Barbara Bush famously stormed out of the theatre during Silence of the Lambs. "I didn't come to a movie to see people's skin being taken off," she remarked. Fair enough, but I remember thinking Poor woman is so out-of-touch that she doesn't see how freakin' COOL this movie is.
What goes around hath come around.
18 Best Pictures later, I find that I, too, have walked out on the winner. Not that The Hurt Locker offended or surprised me. It was more or less exactly what I expected, only boring. Around the fifth "tense" bomb-defusing scene, I found my mind wandering. When my mind drifted back, it was not kind to Hurt Locker. Jesus fucking christ, this is monotonous. Haven't I already seen this scene three or five times? I realized that I didn't care if the characters blew up. I realized that I didn't know the characters' names. I thought of them in terms of their archetype. That's the Guy Who Might Snap. That's the Trailer Trash. That's the Noble Black Man. That's the Guy On His Last Tour of Duty. I wonder what Dex is doing in her crate right now? Fuck this. I'm bored.
So I left with 20 minutes or so to go.
As much as I'd like to chalk this up to my barbarabushification, I suspect something far less amusing is at work. That Kathryn Bigelow's film would win, and she for Best Director, was a fait accompli ages ago. What a story! The first female director to win those honors! Against her ex-husband, even!
And indeed it is a great story. I just wish it seemed more earned and less ordained by people who very much like to congratulate themselves for setting the trends of proper thought. (Now that's getting the most possible mileage out of their high school diplomas.) Indeed, the collective praise for the film seemingly amounts to little more than "It was directed by a woman."
But maybe, I thought, Maybe I'm just reading too much into this.

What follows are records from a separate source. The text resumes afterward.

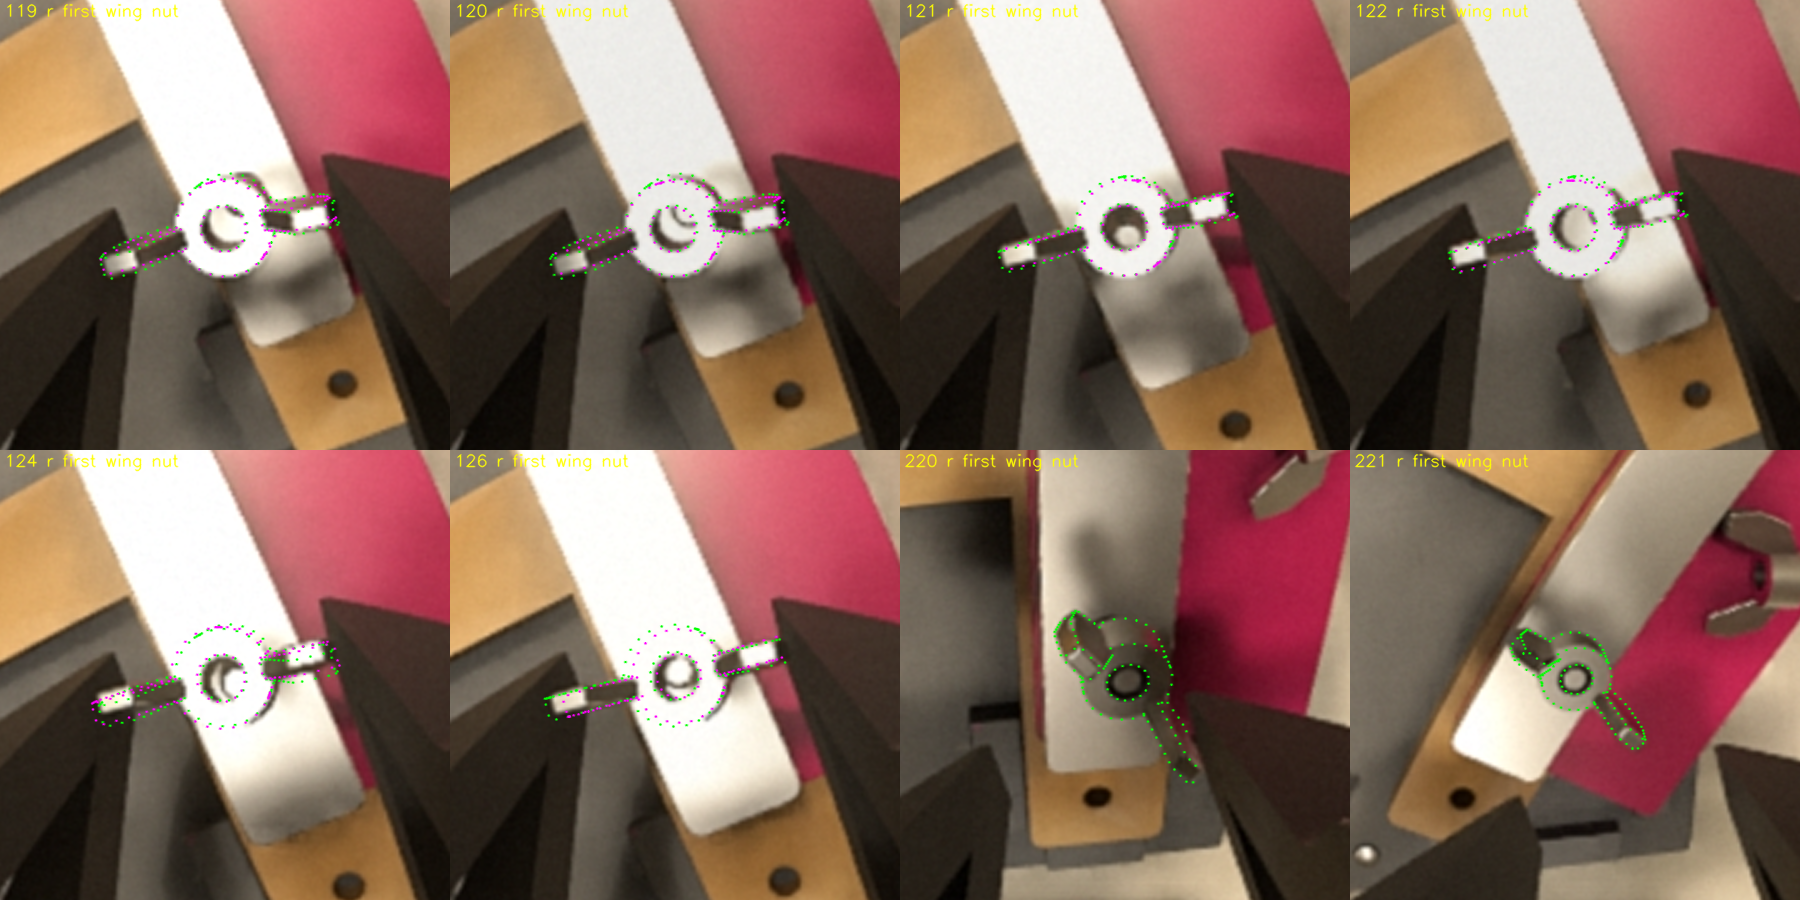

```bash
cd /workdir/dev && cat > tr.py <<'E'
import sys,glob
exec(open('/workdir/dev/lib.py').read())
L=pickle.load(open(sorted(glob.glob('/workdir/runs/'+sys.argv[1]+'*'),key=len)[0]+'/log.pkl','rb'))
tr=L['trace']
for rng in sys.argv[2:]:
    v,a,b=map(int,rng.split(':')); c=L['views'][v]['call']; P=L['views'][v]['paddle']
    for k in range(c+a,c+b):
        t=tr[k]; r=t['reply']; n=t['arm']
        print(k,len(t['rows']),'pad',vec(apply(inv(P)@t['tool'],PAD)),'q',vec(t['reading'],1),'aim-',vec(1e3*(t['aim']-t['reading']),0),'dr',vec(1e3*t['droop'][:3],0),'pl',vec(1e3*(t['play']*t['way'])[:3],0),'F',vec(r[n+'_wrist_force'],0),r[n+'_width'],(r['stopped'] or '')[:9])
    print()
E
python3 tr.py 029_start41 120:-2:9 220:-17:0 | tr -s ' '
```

And then it came time for the Best Director award. Expecting to see last year's winner, Danny Boyle, be the presenter as custom dictates, I moaned when the most self-congratulatory windbag of them all trotted out instead. Tonight, Barbara Steisand was delighted to tell us, the first woman director might win. (Pause so you can applaud) Or the first black director, which would be delightful too. (Pause so you can applaud) And when she opened the fateful envelope, she didn't merely announce the name. "Well, The Time Is Now," she intoned in bold title caps, thereby ensuring her own place in history as this moment is reshown. And then she announced what we already knew with certainty to such a degree, Steisand and not Boyle was presenting. Barbara Steisand, the Rosa Parks of female directors, slighted for Yentl because of her vagina and not because it sucked bilgewater.
Yentl, that is.
Enjoy your circle-jerk, Academy. You earned it. Me, I'm going to go watch Lost in Translation, by the vastly more deserving Sophia Coppola.
But one question remains: who'd you pay to take your GED test?